Does not show a lot of faith in the magic utopia in the sky.

Combine_Dave - If science is perceived not as a tool to the individual, but a cause greater than the individual, then it is an ersatz religion.

Re Dawkins, I read a handful of articles by and about him on the internet, which brought me to the conclusion that the man isn´t worth digging any further, but that´s just me, I won´t pretend otherwise.

I was referring to the current Pope, specifically his Regensburg speech on the relationship of faith and reason. I can only speak for myself, but my faith does not celebrate death as something that should be brought about, instead the cross is a symbol of a culture of death Jesus has redeemed us from.

As to the supposed fairies in your garden, I´m not interested.

"Combine_Dave - If science is perceived not as a tool to the individual, but a cause greater than the individual, then it is an ersatz religion."

Not a cause, but a self correcting mechanism for discovering objective truths. It can be a tool for use by an individual however in the long run it requires the contribution of many individuals to ensure evidence is uncovered and theories are confirmed, supplemented or replaced.

"Re Dawkins, I read a handful of articles by and about him on the internet, which brought me to the conclusion that the man isn´t worth digging any further, but that´s just me, I won´t pretend otherwise. "

True, but you do pretend to have a reason for your baseless accusations. Try reading one of his novels before commenting on the supposed anti-americanism inside.
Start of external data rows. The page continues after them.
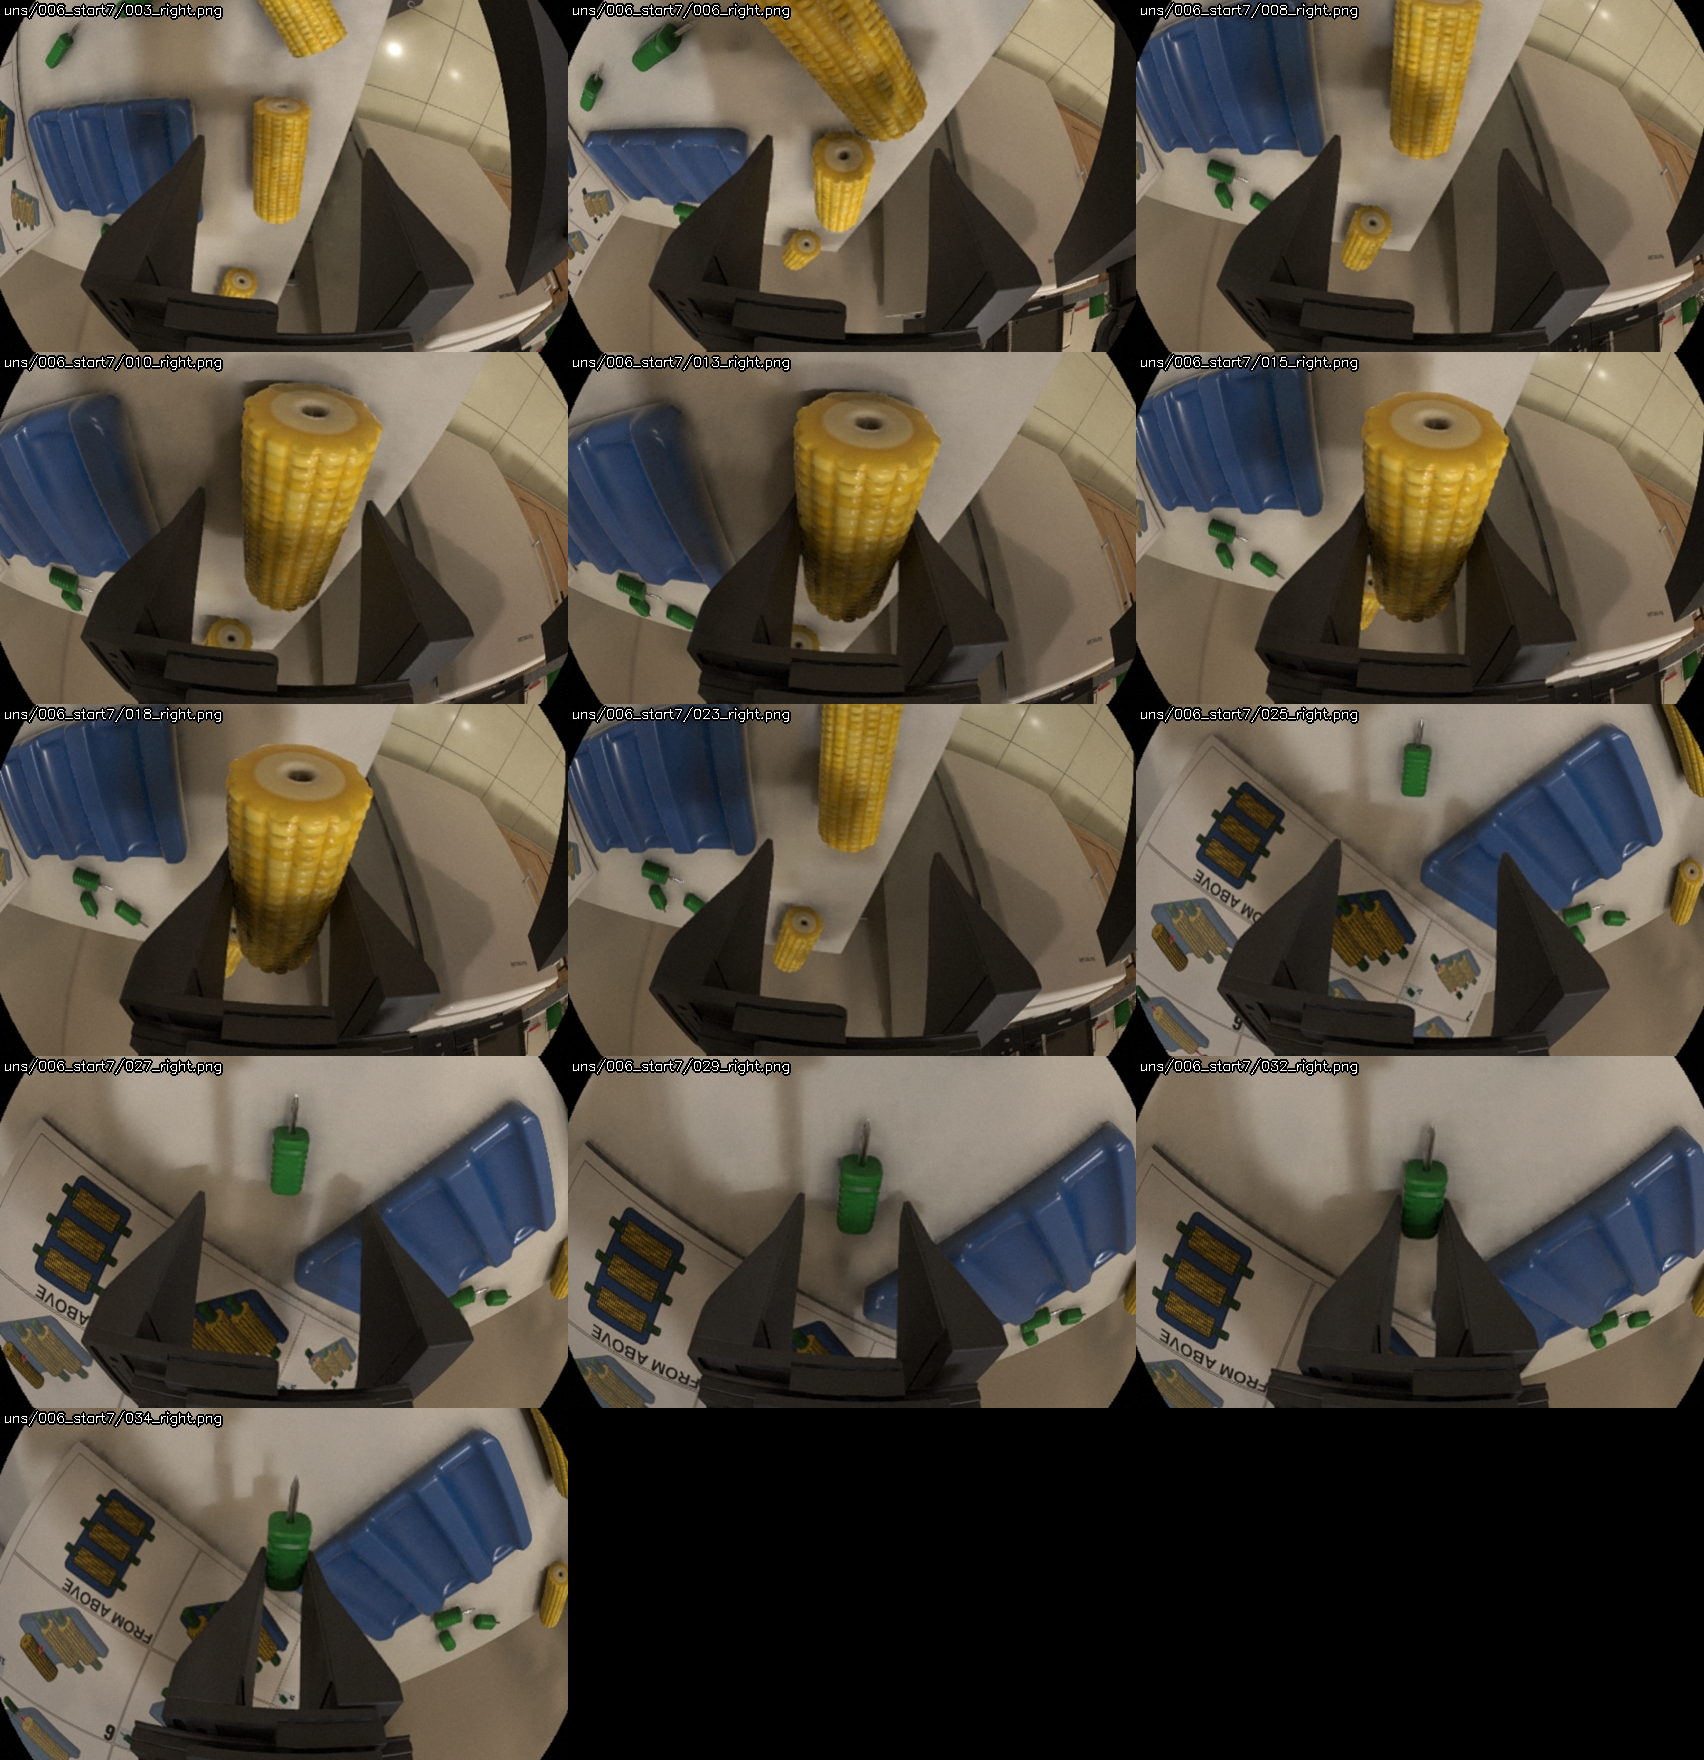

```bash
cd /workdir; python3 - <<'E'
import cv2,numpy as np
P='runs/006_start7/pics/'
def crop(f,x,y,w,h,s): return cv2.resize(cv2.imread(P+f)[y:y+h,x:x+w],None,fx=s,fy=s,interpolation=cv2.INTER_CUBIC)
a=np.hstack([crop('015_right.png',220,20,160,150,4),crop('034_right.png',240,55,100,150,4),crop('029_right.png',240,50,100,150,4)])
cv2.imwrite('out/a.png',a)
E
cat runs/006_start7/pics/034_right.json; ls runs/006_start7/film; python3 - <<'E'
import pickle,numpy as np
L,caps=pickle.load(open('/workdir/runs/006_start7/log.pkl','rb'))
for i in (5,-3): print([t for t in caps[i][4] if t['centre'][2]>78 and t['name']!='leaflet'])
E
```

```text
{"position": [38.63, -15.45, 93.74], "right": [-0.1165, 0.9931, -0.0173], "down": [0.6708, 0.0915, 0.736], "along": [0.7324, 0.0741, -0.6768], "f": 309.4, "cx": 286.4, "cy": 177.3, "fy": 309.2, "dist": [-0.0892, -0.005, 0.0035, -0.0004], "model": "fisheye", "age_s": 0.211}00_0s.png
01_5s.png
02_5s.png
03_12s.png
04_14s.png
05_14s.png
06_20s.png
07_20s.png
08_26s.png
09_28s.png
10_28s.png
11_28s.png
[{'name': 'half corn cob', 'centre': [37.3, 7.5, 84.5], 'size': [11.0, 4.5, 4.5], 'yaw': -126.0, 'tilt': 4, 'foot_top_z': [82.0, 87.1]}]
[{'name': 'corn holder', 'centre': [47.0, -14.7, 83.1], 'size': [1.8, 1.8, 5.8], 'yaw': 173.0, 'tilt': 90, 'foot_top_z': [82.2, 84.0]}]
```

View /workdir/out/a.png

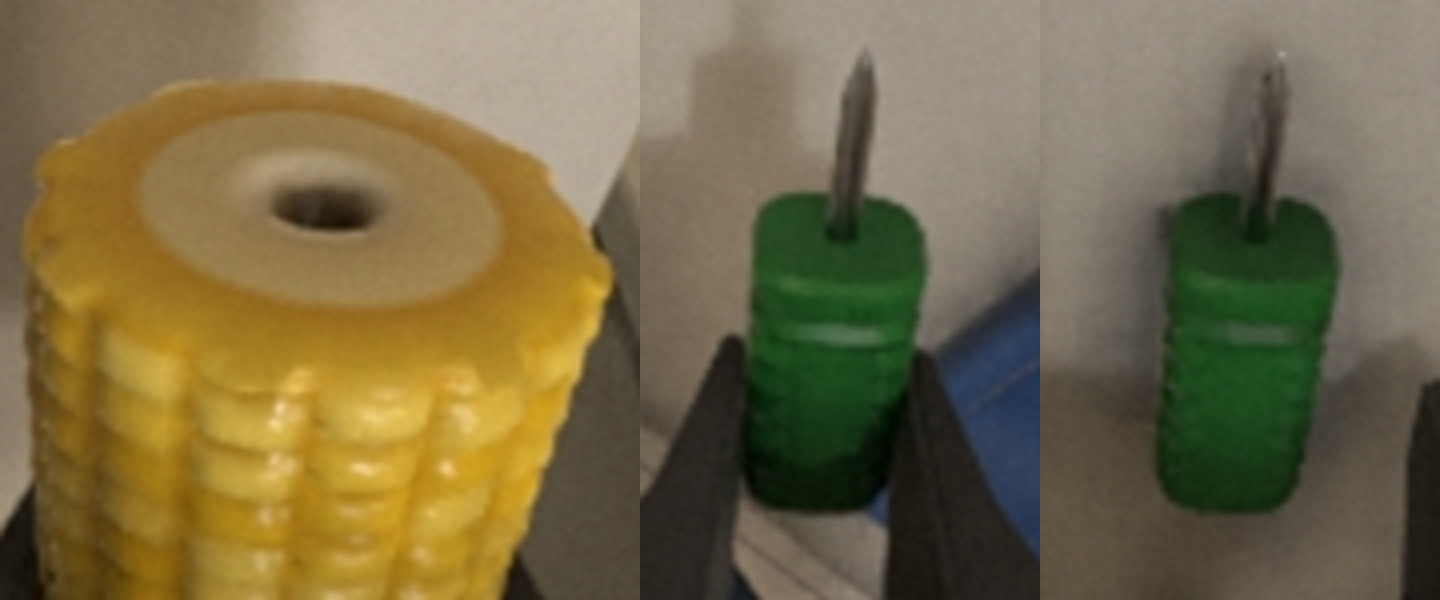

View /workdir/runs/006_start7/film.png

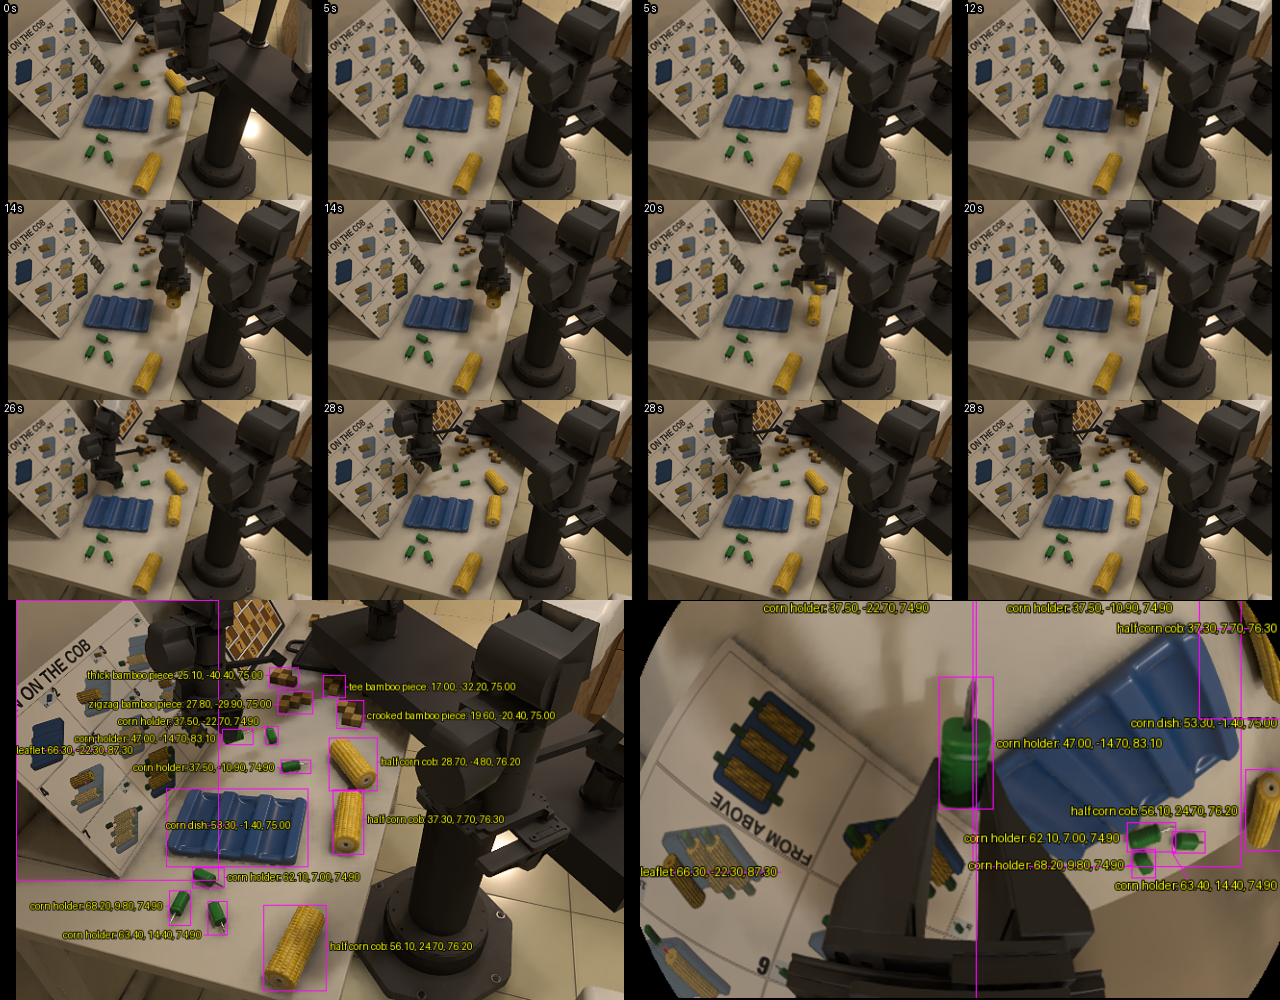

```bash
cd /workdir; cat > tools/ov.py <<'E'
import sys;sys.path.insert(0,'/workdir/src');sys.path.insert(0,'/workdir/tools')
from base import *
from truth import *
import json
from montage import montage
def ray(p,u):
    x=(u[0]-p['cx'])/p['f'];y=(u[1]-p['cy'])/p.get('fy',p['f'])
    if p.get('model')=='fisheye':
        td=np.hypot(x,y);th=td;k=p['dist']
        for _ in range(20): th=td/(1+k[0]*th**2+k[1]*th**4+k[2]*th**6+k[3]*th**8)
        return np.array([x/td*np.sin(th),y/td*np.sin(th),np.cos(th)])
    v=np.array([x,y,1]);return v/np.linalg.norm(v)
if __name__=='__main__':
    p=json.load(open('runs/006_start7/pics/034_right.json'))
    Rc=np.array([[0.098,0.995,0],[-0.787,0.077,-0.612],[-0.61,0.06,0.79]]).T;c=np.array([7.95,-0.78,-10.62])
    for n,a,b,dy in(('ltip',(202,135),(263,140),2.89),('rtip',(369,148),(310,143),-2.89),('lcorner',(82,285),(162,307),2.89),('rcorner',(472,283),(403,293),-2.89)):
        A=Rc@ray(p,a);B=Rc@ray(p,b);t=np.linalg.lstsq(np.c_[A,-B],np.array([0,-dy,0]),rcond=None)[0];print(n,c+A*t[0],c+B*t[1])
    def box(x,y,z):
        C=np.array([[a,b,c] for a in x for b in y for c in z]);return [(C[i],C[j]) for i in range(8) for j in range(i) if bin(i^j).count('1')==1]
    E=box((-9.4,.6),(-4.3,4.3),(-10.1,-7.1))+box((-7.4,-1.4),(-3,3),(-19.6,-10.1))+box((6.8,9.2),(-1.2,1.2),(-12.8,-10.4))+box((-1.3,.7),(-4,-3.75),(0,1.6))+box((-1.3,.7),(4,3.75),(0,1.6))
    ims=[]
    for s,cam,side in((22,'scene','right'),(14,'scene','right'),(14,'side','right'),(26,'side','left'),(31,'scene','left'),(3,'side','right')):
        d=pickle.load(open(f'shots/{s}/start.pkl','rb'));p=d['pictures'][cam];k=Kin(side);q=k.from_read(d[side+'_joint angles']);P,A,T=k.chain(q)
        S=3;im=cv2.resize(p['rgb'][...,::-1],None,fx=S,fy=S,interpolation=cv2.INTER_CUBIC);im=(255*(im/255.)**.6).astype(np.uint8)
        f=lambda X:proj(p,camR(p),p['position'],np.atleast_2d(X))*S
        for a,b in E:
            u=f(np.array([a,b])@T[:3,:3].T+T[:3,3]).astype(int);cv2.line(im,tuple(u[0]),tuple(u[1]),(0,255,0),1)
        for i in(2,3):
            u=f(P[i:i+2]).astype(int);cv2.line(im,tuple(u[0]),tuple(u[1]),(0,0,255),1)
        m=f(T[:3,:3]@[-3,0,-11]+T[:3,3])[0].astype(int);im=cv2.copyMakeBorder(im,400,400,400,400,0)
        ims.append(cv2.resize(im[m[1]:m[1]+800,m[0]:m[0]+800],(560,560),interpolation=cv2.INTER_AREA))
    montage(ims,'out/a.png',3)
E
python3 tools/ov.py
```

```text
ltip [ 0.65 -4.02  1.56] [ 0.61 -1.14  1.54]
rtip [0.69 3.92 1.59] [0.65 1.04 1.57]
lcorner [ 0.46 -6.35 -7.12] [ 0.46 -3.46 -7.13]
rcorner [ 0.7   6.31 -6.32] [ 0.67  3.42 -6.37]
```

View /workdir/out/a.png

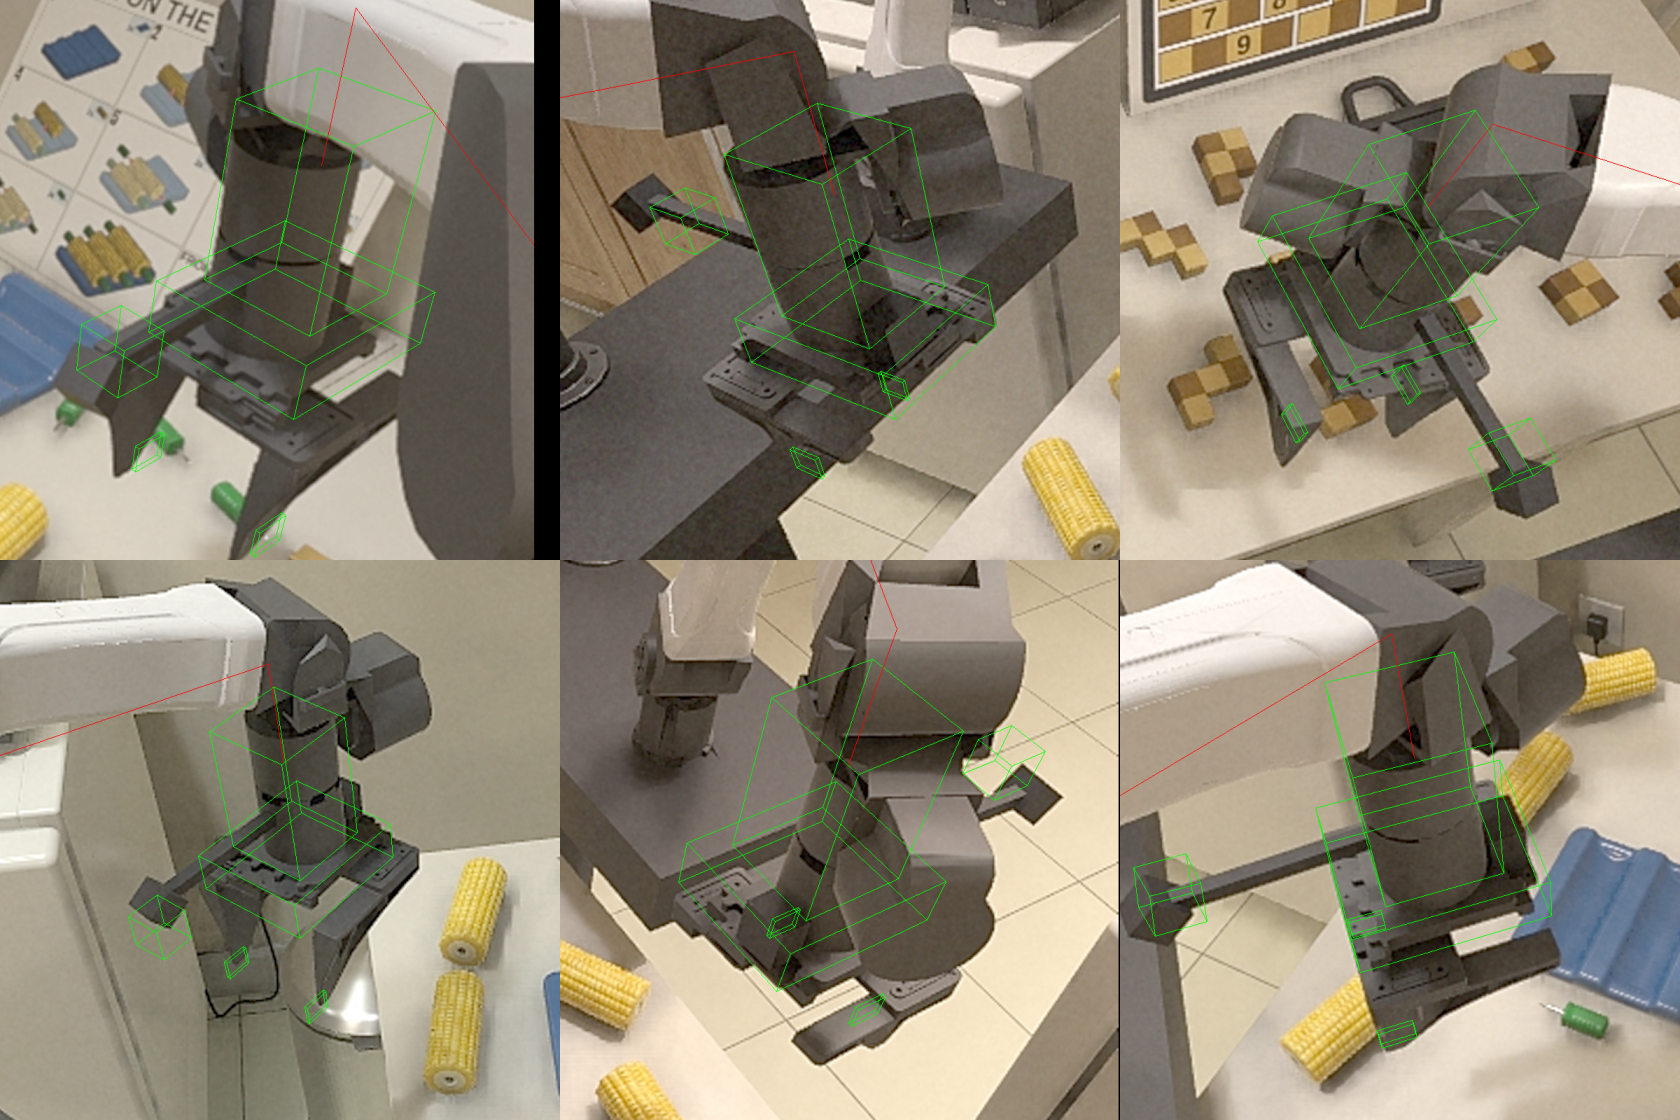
"I was referring to the current Pope, specifically his Regensburg speech on the relationship of faith and reason. I can only speak for myself, but my faith does not celebrate death as something that should be brought about, instead the cross is a symbol of a culture of death Jesus has redeemed us from."

I haven't heard that speech. Although if his statements on evolution and "limbo" are much to go by I'm not missing much ^^ I don't have your apparent telepathic abilities , so I'd appreciate if you could provide a link to this - thanks in advance.

"As to the supposed fairies in your garden, I´m not interested."

The giant sky fairy more to your liking?

I was referring to the current Pope, specifically his Regensburg speech on the relationship of faith and reason. I can only speak for myself, but my faith does not celebrate death as something that should be brought about, instead the cross is a symbol of a culture of death Jesus has redeemed us from.

As to the supposed fairies in your garden, I´m not interested.

George Carlins 3 commandments:

1.Thou shall always be truthfull and honest.

2.Thy shall try real hard not to kill anyone, unless ofcourse they pray to a different invisible man from the one you pray to.

3.Thou shall keep thy religion to thyself.

(FTR) Dave, I haven´t said about Dawkins what you´re alleging I would have said. Please. Check my comments above.

As to the Benedikt XVI speech, one doesn´t need the skill you talked about to put a search engine on track, so here you are:

Glaube, Vernunft und Universität (Abschrift auf deutsch)
Glaube, Vernunft und Universität (mp3 audio auf deutsch)
Faith, Reason and University (transcript in English)

God is not pleased by blood, and not acting reasonably is contrary to God's nature. Faith is born of the soul, not the body. Whoever would lead someone to faith needs the ability to speak well and to reason properly, without violence and threats... To convince a reasonable soul, one does not need a strong arm, or weapons of any kind, or any other means of threatening a person with death....

This is the quote that Muslim leaders considered offensive.